激しい眩暈で倒れそうだったが、それだけは辛うじて意志の力で耐え切った。
少し痛みに慣れて来た処で、ジョーはG−2号機に戻り、ミネラルウォーターで薬を飲んだ。
規定の倍以上の量だ。
それでもなかなか効いては来ない。
G−2号機のシートに身を預けて、肩で息をしていた。
じっと発作が収まるのを待つしかない。
こんな状態では、テレサ婆さんには逢いに行けないな、とジョーの心にふと翳りが浮かんだ。
もしかしたら、2度と逢う事は叶わないのかもしれない、とこの時、不吉な予感が彼の中で起こったのだ。
自分の勘が当たる事を知っているジョーは、その考えを頭の中から無理矢理に締め出した。

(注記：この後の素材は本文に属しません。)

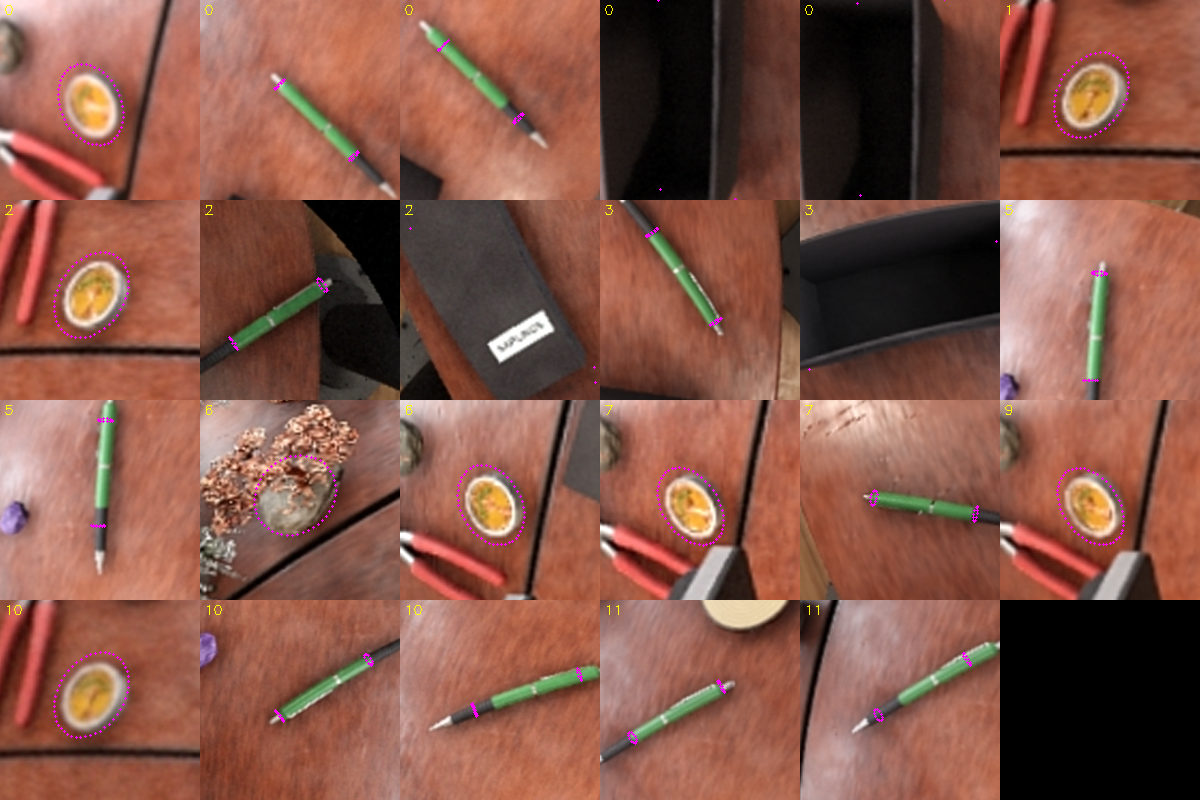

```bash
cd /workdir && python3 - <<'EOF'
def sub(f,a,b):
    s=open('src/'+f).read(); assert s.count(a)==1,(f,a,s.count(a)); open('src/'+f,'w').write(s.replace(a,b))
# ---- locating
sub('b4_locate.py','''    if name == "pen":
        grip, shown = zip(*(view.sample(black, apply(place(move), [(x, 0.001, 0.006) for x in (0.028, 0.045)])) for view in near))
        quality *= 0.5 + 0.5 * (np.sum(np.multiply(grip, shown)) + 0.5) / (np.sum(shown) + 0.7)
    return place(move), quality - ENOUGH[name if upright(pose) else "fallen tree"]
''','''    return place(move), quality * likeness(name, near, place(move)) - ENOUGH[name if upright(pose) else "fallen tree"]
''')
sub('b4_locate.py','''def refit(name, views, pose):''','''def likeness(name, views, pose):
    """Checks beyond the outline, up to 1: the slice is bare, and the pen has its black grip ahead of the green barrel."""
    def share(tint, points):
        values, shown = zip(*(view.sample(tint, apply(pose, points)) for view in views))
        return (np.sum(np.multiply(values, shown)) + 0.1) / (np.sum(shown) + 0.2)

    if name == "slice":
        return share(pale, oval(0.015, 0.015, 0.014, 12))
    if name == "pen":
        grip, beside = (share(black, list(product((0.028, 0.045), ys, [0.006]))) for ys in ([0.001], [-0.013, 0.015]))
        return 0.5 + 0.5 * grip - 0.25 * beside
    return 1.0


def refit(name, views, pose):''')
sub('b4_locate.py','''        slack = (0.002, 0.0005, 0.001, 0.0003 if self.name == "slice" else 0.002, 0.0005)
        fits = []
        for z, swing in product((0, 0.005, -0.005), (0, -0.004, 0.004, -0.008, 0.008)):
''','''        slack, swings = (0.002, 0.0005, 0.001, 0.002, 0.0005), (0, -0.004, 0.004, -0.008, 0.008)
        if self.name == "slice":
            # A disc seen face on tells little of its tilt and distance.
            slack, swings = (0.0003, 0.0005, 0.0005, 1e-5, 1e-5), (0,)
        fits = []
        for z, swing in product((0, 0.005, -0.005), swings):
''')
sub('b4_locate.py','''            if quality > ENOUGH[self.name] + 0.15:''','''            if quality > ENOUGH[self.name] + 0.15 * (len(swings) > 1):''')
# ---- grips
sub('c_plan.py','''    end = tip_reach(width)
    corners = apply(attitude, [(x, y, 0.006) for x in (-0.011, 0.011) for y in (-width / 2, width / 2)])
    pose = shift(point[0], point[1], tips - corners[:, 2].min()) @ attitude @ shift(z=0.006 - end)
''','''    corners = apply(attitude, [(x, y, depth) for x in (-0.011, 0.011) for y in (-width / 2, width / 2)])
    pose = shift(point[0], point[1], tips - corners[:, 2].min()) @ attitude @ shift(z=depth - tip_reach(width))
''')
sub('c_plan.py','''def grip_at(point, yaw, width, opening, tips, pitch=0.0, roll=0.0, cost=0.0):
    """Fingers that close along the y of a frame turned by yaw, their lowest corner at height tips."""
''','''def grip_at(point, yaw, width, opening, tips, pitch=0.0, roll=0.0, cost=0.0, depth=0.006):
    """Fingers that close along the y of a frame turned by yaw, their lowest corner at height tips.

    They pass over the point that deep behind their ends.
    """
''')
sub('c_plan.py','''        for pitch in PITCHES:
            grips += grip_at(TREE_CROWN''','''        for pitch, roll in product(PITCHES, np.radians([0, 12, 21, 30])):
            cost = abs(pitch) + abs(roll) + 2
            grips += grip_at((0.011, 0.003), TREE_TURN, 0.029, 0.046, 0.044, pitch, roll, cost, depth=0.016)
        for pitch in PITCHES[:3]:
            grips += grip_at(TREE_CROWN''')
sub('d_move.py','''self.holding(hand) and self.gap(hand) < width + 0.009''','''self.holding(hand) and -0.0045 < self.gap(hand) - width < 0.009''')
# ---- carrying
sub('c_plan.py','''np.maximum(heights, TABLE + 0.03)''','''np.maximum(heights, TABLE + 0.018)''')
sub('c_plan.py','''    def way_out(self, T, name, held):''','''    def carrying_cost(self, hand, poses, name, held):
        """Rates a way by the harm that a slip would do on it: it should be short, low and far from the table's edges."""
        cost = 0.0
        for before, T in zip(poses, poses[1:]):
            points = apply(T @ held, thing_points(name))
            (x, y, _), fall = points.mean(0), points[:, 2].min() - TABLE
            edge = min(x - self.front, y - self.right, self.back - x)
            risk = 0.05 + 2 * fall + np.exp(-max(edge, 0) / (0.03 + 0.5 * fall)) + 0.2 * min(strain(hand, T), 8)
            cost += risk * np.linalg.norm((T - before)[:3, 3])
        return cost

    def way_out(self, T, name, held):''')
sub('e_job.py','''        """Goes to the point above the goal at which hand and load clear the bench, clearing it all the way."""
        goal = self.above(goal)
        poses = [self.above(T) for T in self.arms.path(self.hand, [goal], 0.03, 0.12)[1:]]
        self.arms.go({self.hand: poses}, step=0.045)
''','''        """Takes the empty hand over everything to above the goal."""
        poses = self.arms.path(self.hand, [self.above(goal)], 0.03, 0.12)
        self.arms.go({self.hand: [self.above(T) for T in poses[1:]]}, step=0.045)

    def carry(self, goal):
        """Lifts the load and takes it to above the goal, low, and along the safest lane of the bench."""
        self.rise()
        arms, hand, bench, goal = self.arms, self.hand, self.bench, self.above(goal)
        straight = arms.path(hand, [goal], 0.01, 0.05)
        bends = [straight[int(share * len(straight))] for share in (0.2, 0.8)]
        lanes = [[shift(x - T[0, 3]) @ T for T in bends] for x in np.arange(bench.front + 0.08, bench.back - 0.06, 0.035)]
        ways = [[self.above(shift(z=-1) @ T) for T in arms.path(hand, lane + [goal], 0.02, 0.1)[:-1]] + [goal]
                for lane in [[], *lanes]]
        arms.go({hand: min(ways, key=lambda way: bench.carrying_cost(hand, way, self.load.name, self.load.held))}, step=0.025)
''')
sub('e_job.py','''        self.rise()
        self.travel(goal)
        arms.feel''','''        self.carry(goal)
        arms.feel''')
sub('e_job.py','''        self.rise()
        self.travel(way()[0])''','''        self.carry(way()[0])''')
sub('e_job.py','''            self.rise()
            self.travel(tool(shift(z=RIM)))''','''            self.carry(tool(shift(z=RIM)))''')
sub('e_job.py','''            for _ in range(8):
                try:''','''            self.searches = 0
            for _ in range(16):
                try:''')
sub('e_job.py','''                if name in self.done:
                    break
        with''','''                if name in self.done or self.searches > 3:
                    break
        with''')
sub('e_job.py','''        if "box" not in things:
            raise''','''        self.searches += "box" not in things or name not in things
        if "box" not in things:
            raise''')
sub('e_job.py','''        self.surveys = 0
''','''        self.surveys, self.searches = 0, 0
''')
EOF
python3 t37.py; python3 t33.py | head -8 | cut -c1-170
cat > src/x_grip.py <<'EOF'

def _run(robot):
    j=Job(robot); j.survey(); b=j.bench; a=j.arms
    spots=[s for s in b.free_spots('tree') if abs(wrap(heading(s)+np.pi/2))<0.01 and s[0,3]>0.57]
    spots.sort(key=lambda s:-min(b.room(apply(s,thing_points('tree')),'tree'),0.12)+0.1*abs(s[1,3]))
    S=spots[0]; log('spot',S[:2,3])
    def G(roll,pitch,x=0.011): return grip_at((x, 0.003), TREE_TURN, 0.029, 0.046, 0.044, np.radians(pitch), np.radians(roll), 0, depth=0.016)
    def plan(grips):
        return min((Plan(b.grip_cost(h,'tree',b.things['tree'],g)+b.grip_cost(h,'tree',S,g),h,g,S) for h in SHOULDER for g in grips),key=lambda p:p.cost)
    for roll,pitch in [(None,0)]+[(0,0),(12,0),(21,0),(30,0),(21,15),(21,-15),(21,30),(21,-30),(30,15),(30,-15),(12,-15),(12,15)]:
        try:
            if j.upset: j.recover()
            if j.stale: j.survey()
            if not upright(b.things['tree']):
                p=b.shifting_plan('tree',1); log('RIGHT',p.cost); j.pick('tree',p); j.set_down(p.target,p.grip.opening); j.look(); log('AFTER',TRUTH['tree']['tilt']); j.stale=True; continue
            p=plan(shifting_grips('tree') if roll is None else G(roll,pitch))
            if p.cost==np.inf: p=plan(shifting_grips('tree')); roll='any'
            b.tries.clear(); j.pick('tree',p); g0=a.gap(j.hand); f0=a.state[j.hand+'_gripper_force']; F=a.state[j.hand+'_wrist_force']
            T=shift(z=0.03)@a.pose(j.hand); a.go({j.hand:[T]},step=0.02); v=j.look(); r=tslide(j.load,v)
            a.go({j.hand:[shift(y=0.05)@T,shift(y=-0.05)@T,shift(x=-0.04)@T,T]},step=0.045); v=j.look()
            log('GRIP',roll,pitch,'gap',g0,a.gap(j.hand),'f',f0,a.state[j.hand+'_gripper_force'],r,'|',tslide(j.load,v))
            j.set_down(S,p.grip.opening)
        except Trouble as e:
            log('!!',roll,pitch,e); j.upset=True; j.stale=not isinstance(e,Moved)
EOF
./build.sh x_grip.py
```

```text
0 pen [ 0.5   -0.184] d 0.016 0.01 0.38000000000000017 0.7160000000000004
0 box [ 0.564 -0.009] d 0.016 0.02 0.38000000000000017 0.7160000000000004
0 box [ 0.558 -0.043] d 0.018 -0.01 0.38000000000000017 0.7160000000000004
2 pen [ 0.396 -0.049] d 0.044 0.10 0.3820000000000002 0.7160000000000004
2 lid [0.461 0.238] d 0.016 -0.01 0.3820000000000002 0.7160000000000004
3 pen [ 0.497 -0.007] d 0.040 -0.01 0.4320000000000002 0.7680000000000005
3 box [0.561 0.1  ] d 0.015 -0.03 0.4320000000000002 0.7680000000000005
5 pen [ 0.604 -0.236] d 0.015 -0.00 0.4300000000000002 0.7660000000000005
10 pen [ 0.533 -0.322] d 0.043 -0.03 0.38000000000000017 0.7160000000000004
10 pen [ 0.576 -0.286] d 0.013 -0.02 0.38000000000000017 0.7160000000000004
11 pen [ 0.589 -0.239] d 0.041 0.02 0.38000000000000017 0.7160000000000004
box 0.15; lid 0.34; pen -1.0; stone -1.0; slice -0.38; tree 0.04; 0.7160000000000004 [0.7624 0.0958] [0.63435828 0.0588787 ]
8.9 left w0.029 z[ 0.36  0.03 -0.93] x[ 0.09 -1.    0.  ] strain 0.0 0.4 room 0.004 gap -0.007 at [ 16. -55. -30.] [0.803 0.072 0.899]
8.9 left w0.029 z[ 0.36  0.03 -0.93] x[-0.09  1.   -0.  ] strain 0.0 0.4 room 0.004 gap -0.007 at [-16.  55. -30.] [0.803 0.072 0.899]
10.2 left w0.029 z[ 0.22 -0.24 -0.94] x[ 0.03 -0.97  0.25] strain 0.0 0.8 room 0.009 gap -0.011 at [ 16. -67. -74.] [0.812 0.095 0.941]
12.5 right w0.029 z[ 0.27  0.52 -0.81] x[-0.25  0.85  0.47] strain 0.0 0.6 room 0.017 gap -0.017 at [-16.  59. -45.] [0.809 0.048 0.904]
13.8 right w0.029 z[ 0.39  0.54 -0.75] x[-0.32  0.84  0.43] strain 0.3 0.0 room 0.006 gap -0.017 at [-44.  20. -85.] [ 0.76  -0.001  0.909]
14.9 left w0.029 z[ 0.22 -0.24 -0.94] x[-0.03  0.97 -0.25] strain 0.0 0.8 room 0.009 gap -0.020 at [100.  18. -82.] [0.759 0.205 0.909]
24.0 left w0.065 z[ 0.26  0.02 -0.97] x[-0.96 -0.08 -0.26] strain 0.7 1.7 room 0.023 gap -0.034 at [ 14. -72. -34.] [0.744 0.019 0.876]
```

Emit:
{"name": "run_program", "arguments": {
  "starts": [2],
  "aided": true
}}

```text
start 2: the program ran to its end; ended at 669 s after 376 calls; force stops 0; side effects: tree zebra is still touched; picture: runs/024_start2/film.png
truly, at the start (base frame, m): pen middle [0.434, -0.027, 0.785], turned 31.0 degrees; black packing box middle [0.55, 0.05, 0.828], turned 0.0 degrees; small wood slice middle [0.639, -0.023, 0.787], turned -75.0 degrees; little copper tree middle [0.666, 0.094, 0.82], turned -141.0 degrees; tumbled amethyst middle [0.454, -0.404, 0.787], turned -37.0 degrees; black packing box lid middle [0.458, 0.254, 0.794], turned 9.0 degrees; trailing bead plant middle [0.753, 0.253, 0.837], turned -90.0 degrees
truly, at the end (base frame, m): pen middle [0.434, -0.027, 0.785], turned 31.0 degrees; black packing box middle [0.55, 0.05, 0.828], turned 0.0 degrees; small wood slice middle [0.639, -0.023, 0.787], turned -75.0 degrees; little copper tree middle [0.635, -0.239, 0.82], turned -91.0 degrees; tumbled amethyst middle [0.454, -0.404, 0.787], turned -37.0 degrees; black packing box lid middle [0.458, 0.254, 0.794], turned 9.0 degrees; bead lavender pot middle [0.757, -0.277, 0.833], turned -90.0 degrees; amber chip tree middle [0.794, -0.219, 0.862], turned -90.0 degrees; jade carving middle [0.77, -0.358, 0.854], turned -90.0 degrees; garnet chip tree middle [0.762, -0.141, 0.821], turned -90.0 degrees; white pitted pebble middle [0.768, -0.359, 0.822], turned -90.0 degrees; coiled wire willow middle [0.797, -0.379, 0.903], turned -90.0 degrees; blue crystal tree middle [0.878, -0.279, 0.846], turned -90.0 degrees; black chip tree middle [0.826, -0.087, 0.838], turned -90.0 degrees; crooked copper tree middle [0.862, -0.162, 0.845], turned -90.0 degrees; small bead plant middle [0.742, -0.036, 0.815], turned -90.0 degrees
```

そして、テレサの面影を脳裏に浮かべながら、発作の苦しみに耐えたのである。
南部博士からの呼び出しがあったのは、ほぼ発作が落ち着いた後で、ジョーもホッとしたのであった。

それからもテレサ婆さんの事は気に掛けていたが、任務が立て込んだり、体調が良くなかったりして、結局は彼女に逢いに行く事は叶わなかった。
ジョーの勘はまさしく当たったのである。
テレサの退職の日が今生の別れになるなんて、誰が想像し得ただろう。
ジョー自身すら、逢いに行けると信じていた。
ジョーはテレサ婆さんに精一杯の文字で手紙を書いた。
仕事が立て込んで行けないけれど、元気にしている。
テレサ婆さんにはとにかく身体に気をつけて長生きして欲しい。
自分に子が出来て育つのを一緒に見守って欲しい、と書いた。
最後の願いは叶わないだろう、と言う事がジョーには解っていた。
もう、自分の生命が長くはないだろう、と言う事が解りかけていたからである。
しかし、後に街医者に診断されたように、残りの時間がそれ程までに短いとは彼も思ってはいない。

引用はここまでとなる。